A reader commented on my recent post, Do Babies Have to Cost a Lot?, reminding me that the unexpected can sometimes happen, causing your frugal intentions to go out the window and to end up spending gobs of money for your baby’s health. This comment was a good reminder that even with the best of intentions and planning, things can sometimes go awry. Hmm, sounds like some other areas in life, right?

The concept reminded me of a lecture by Dr. John Mark Reynolds. The lecture topic was on study skills for young people, and my husband recently watched it with his class of 8th graders.  (Watch the whole lecture here.) What does this have to do with birth, you may ask? Don’t worry, we’ll get there. Dr. Reynolds stated that there are two kinds of knowledge:

1) Laws– Laws are inevitably or necessarily true (e.g., 2+2=4, every single time). Laws are true whether you like them or not- just ask the policeman who pulled you over!

2) Proverbs– Proverbial advice can be best described as “your mileage will vary.” What does Dr. Reynolds mean by this? He discusses the example of vehicle mileage. The dealer will advertise any given vehicle as getting x number of miles to the gallon, but the boastful low numbers is always followed by a small print message that reads, “Your mileage may vary.” Car mileage depends on various factors, such as traffic, speed, etc. Dr. Reynolds says that proverbial knowledge is akin to this concept. You can tell a person that if he shows up to work every day and does his job well he’ll be successful at work. Of course, this may or may not be true depending on various factors (e.g., a stingy or corrupt boss, being laid off due to cut backs, etc.). You get the idea.

Dr. Reynolds says that “Proverbs are what you usually should do, except when you shouldn’t. And knowing when you shouldn’t is part of that virtue called ‘practical wisdom.'”

I promised you I’d tell you how this relates to birth and babies. The fact of the matter is that most of my blog posts fall in the realm of proverbial knowledge. Any illustration given is not a hard and fast rule, but rather a “variable mileage” example.

“If you prepare well for birth, stay healthy throughout your pregnancy, do your kegels and hypnobaby exercises,and labor without any intervention, you’ll end up with a healthy, vaginally birthed baby.” “If you get an epidural, you’ll end up with a c-section and won’t be able to breastfeed.” Are these statements Absolutely Right? Of course this is silly to think that these things will always happen! (And for the record, I think the above statements are gross exaggerations.) We should all know by now that advice given by anyone- your doula, your blogger pals, your caregiver- are all only general rules or proverbial knowledge. No one can guarantee what will happen in labor and birth, and plans definitely can change.

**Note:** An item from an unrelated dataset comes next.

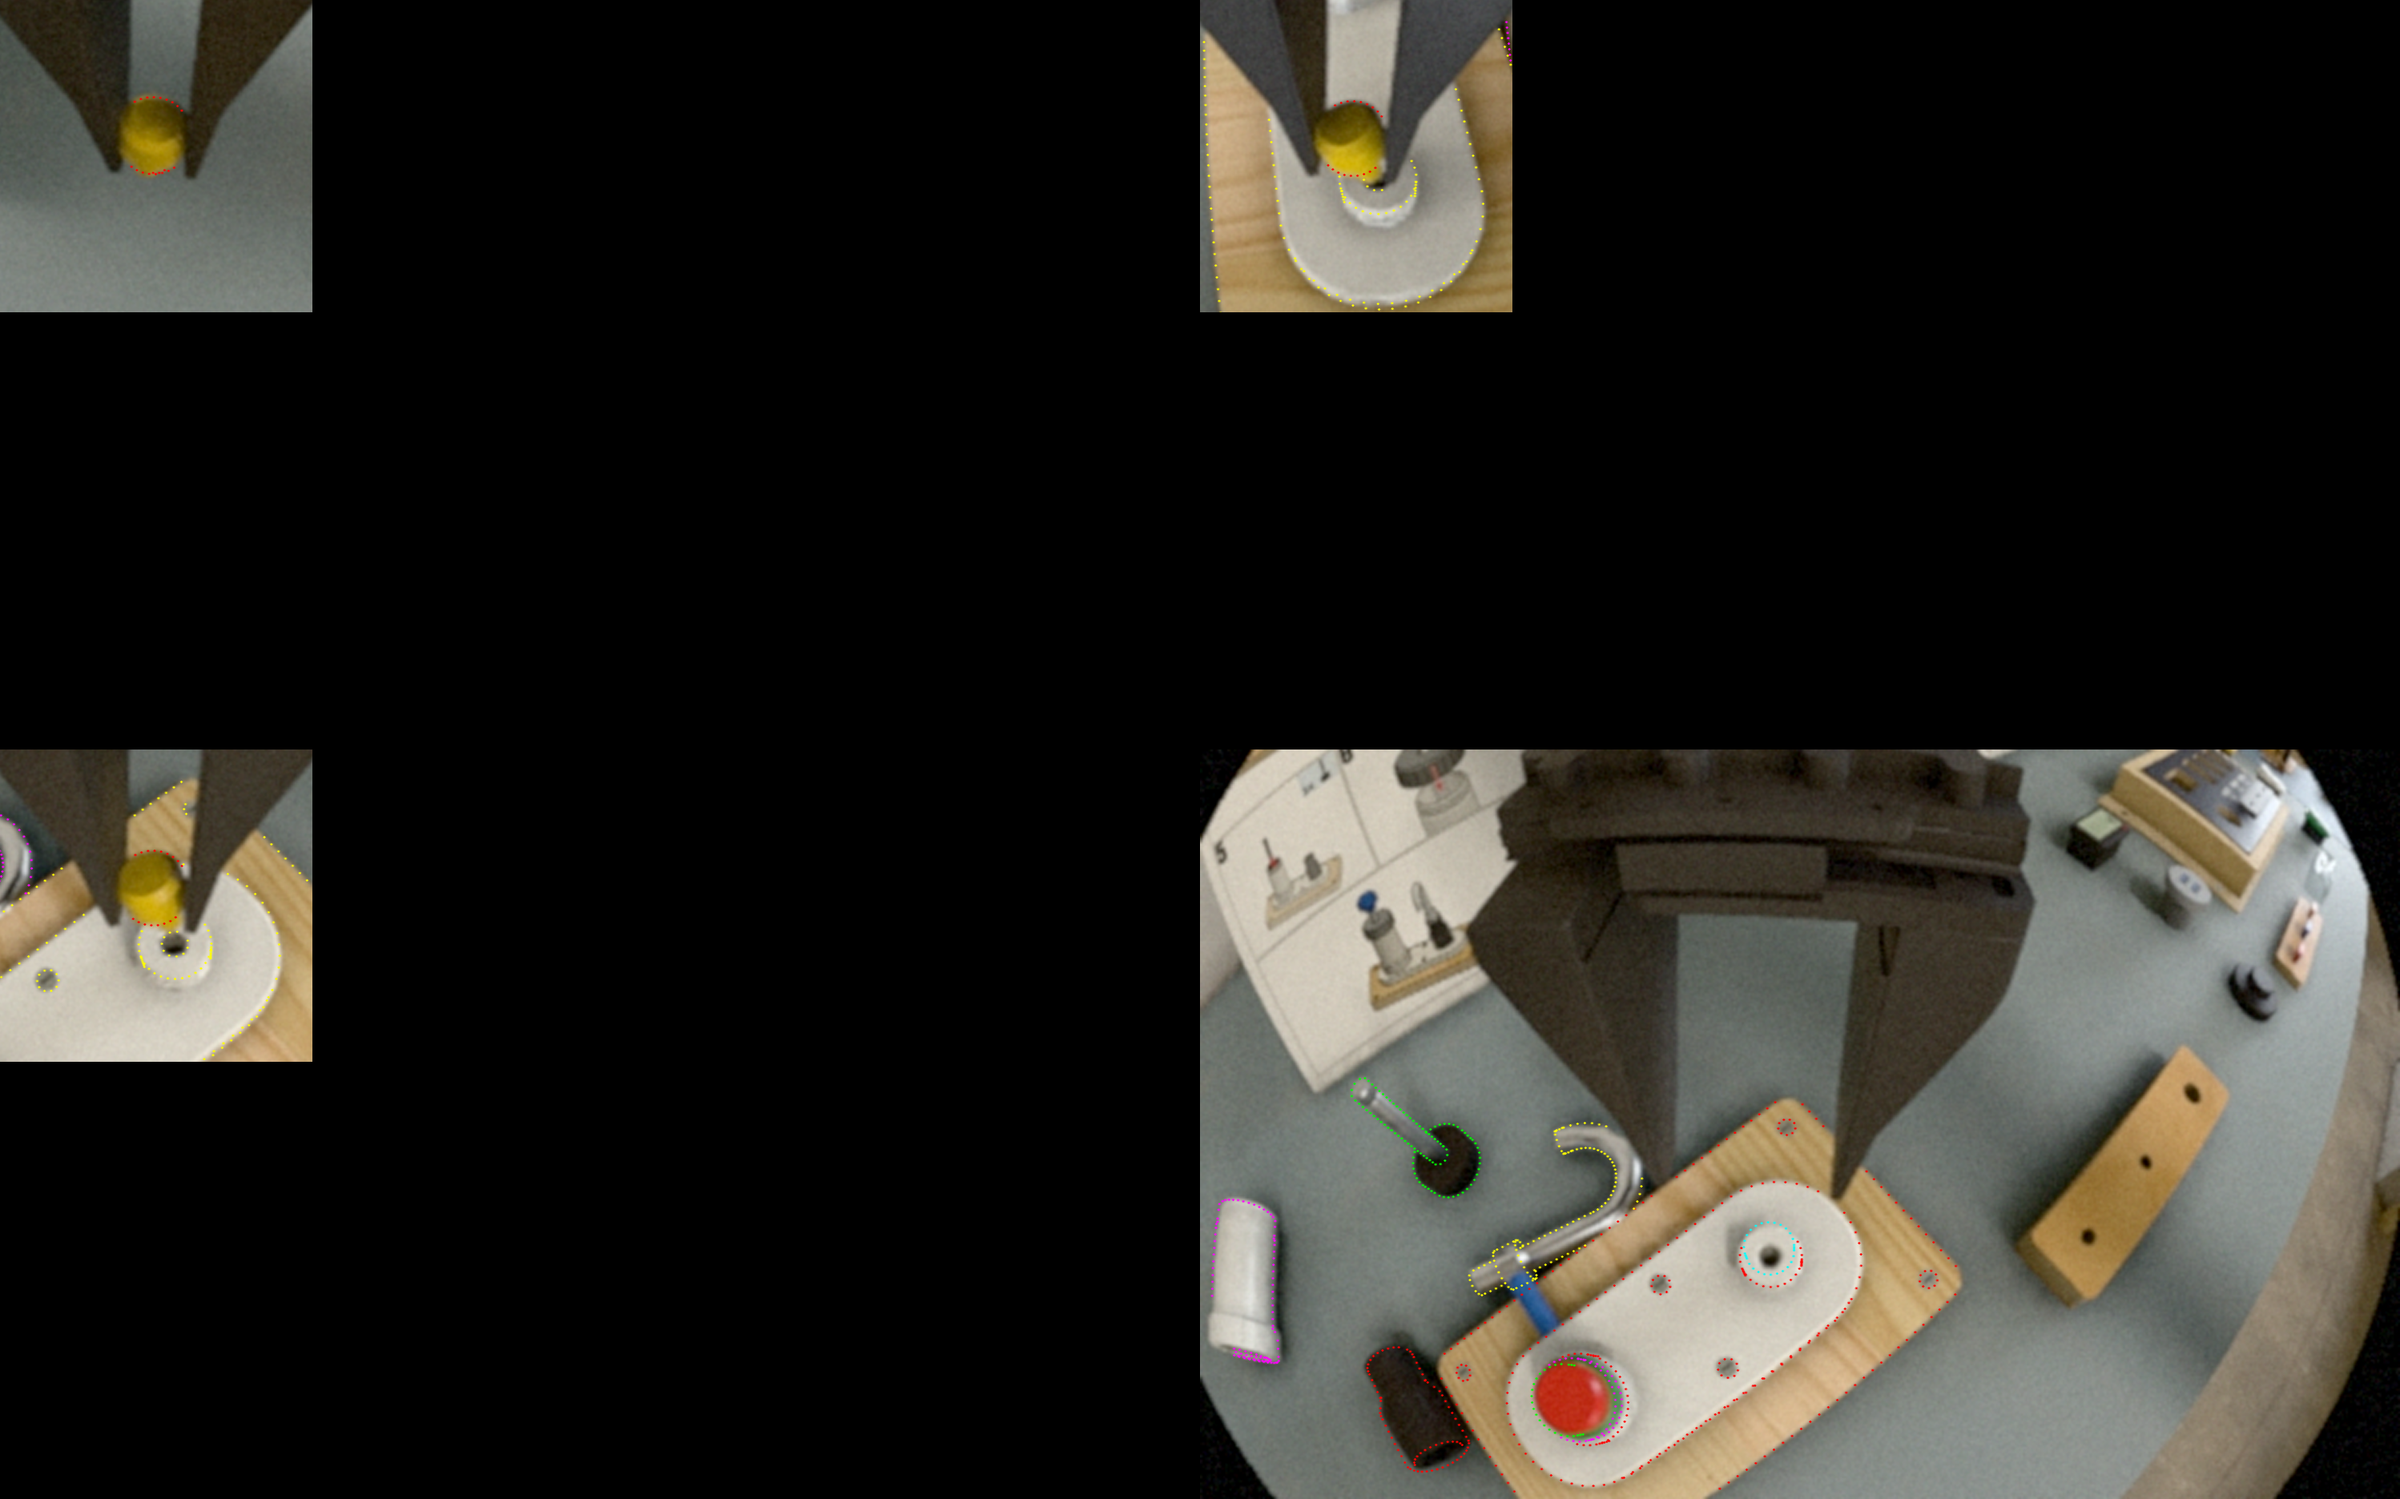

What we can say, however, is this: We know that certain courses of action increase the likelihood of certain results. For instance, the administration of Pitocin (course of action) usually strengthens contractions, making them harder and closer together (likely result). This in and of itself doesn’t say necessarily whether or not you’ll progress well, or whether or not your baby will suffer or thrive under that particular course of action.

We can also still prepare for what we believe we should do for our babies and bodies. (Different folks will have different definitions of what one should do in the realm of birth, but that’s another blog post.) Preparing for the birth we want is a good thing, even if it doesn’t always work out. “When we know better, we do better” is another proverb that works well in this instance. Preparation helps mothers to have a clear picture of the birth they want, and when a woman knows what she wants, she will usually aim for it. This is admirable, regardless of outcomes. Still, striving for the ideal usually makes for a smoother birth, even if it’s not exactly according to plan. Knowing that we have done the very best we can- both in birth preparation and in caring for our children- is often helpful, even in the face of unexpected difficulties.

Perhaps we should endeavor to cultivate that virtue of practical wisdom that Dr. Reynolds talks about- planning on doing what we should do, but also knowing when we shouldn’t- in birth, child rearing, and life.